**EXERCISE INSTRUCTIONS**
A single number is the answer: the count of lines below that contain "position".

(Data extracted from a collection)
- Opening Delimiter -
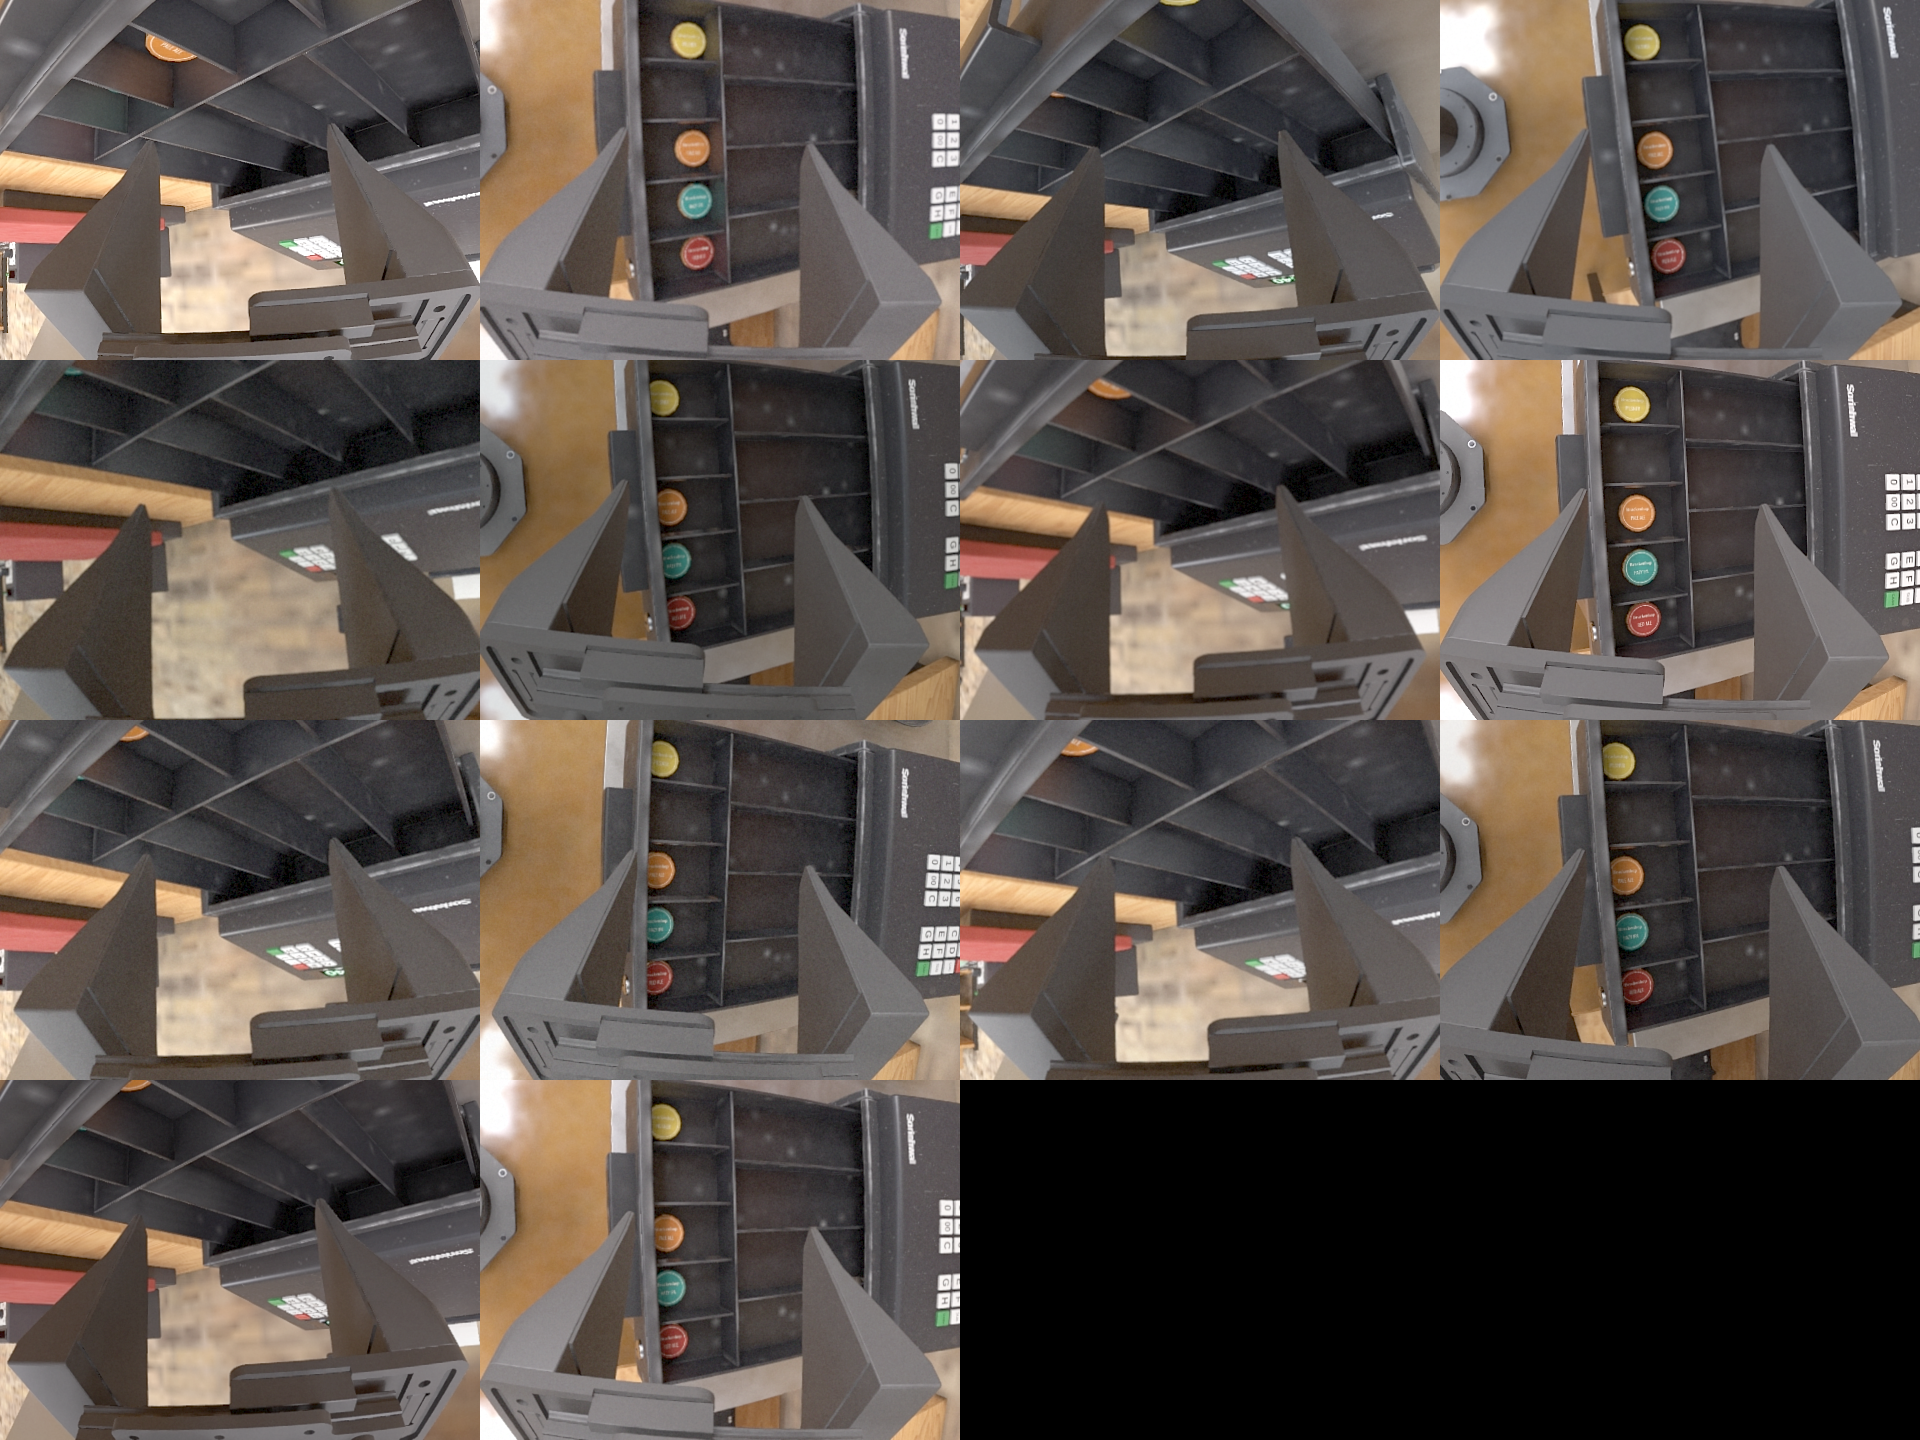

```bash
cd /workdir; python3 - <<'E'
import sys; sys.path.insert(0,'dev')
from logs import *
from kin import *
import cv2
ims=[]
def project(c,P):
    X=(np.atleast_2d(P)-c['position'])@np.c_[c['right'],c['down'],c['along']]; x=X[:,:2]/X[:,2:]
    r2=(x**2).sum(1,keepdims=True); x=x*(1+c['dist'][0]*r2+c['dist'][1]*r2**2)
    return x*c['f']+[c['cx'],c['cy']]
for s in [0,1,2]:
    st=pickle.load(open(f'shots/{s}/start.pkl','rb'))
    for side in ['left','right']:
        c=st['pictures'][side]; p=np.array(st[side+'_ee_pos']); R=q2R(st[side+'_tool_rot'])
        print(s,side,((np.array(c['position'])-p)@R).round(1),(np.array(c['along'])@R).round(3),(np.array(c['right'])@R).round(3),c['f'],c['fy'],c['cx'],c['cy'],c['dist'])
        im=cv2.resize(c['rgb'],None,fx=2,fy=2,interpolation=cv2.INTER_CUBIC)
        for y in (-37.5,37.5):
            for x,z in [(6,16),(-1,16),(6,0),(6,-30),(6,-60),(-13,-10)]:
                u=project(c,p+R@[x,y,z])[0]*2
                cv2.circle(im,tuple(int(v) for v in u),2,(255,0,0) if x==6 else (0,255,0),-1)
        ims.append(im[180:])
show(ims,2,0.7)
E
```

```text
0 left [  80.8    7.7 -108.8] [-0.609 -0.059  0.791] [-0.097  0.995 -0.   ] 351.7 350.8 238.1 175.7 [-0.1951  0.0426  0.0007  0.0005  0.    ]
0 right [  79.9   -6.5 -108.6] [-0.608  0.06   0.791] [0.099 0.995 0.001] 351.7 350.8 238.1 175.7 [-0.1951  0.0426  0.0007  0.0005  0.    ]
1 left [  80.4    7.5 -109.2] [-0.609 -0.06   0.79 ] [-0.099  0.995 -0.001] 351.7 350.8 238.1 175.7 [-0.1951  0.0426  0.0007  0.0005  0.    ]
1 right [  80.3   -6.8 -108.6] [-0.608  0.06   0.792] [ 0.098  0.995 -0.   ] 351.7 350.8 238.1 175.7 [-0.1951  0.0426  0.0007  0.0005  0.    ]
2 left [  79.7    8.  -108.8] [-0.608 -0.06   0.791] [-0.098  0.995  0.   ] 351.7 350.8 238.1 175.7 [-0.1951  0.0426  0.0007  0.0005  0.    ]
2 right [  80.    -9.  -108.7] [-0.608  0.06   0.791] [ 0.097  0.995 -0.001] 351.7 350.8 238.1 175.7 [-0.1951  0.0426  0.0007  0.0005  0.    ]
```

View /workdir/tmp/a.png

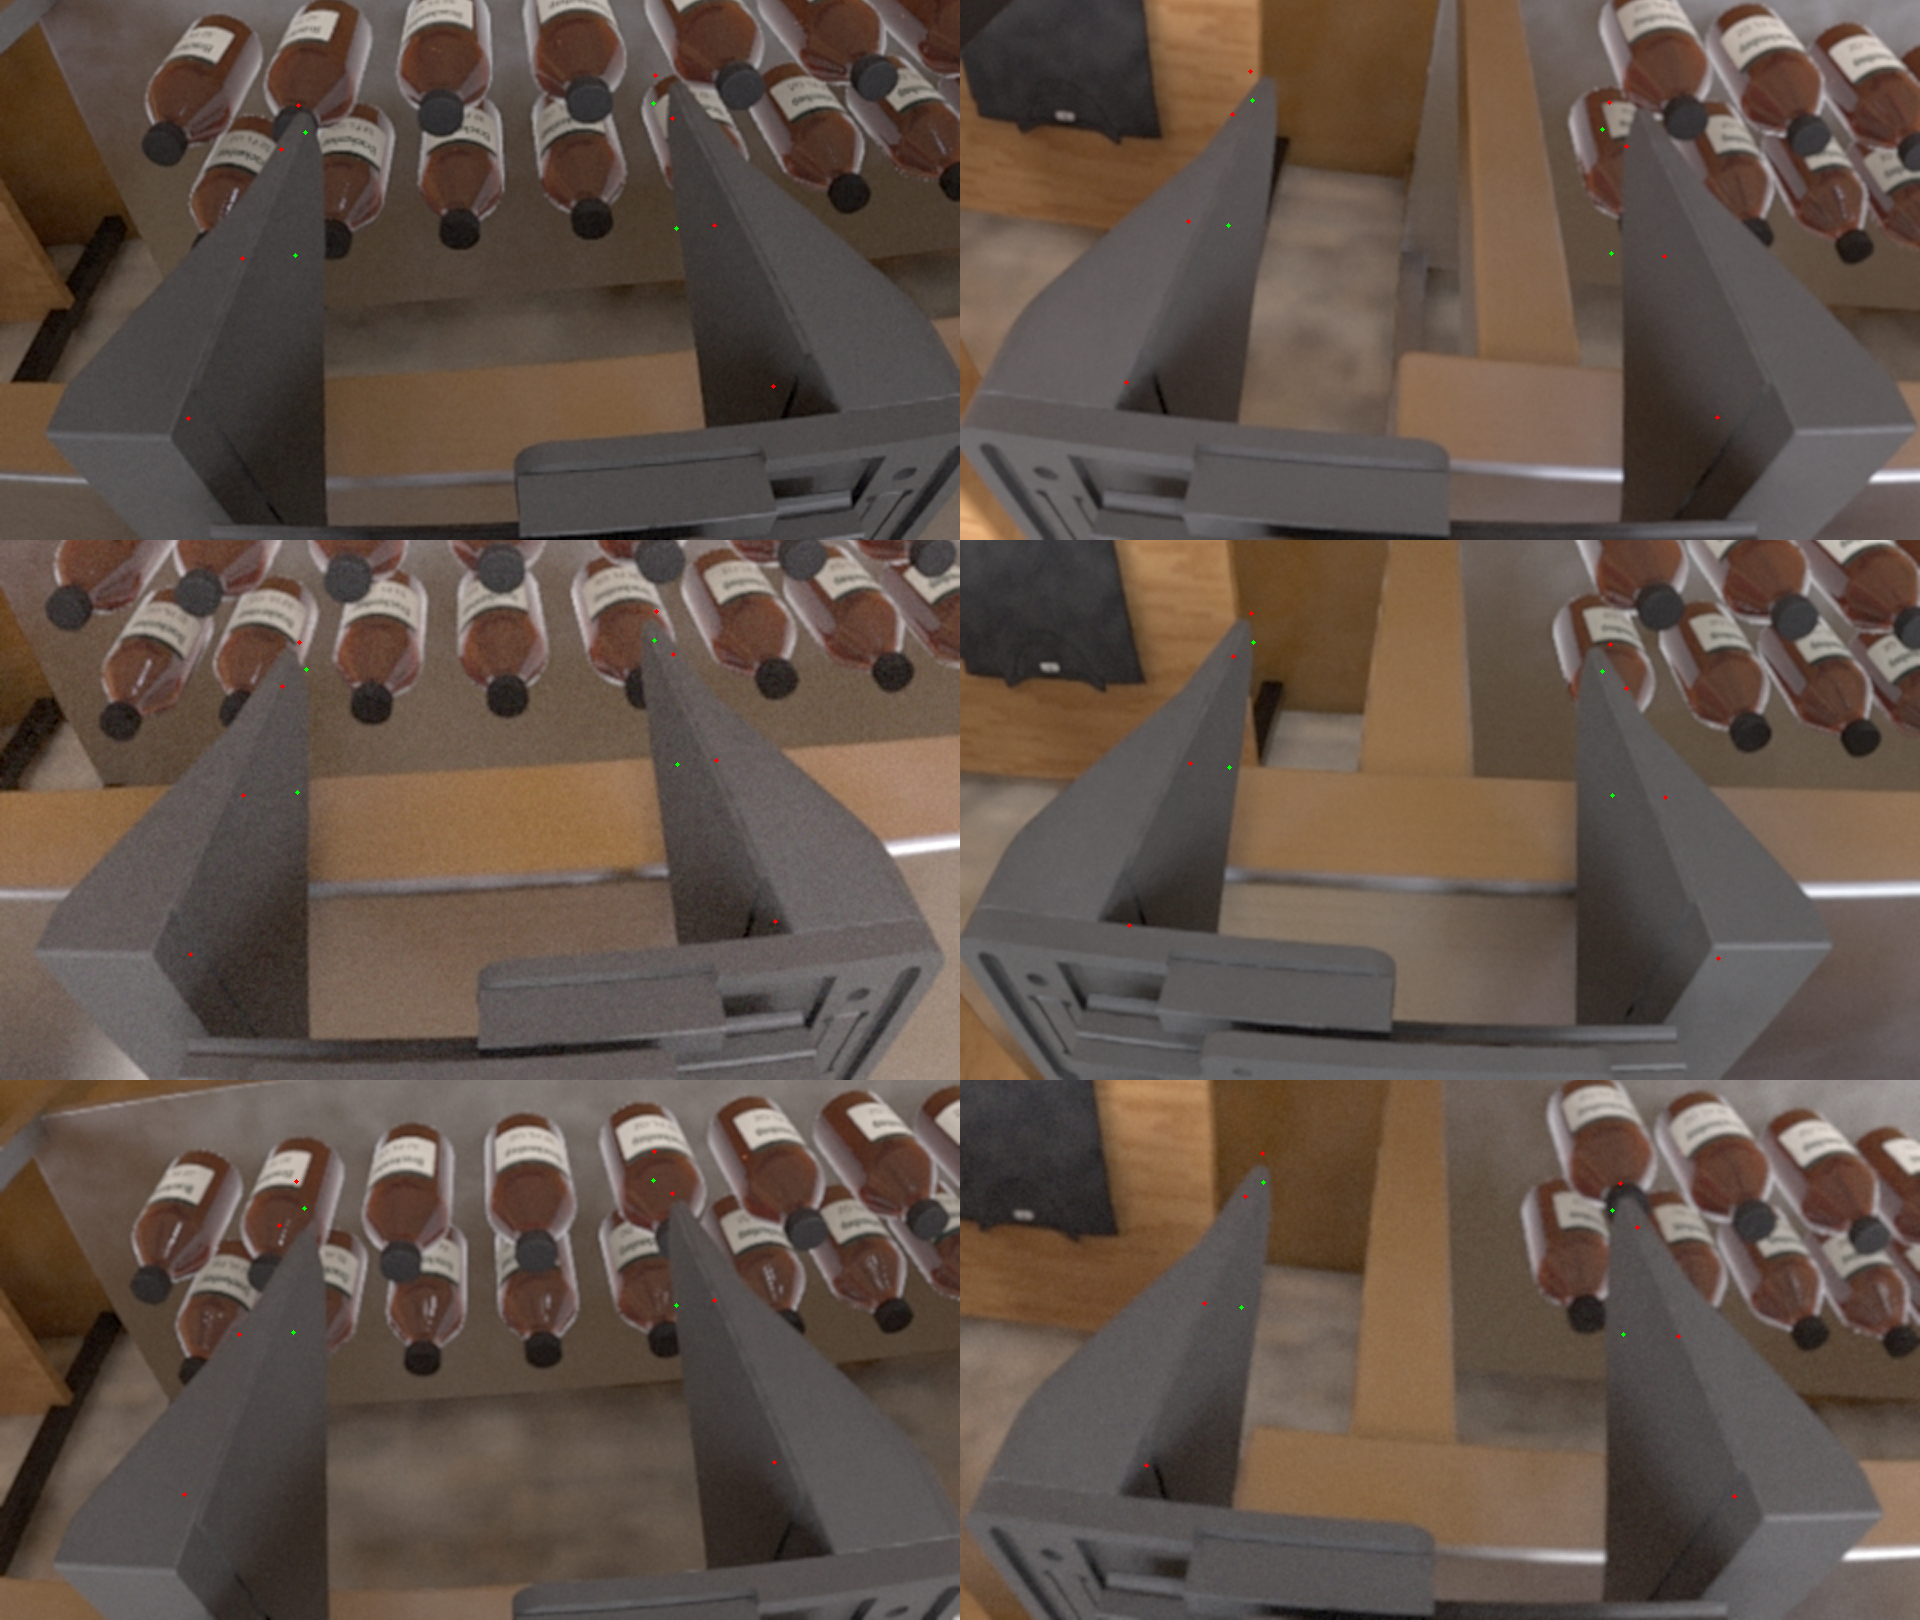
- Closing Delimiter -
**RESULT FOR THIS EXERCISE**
2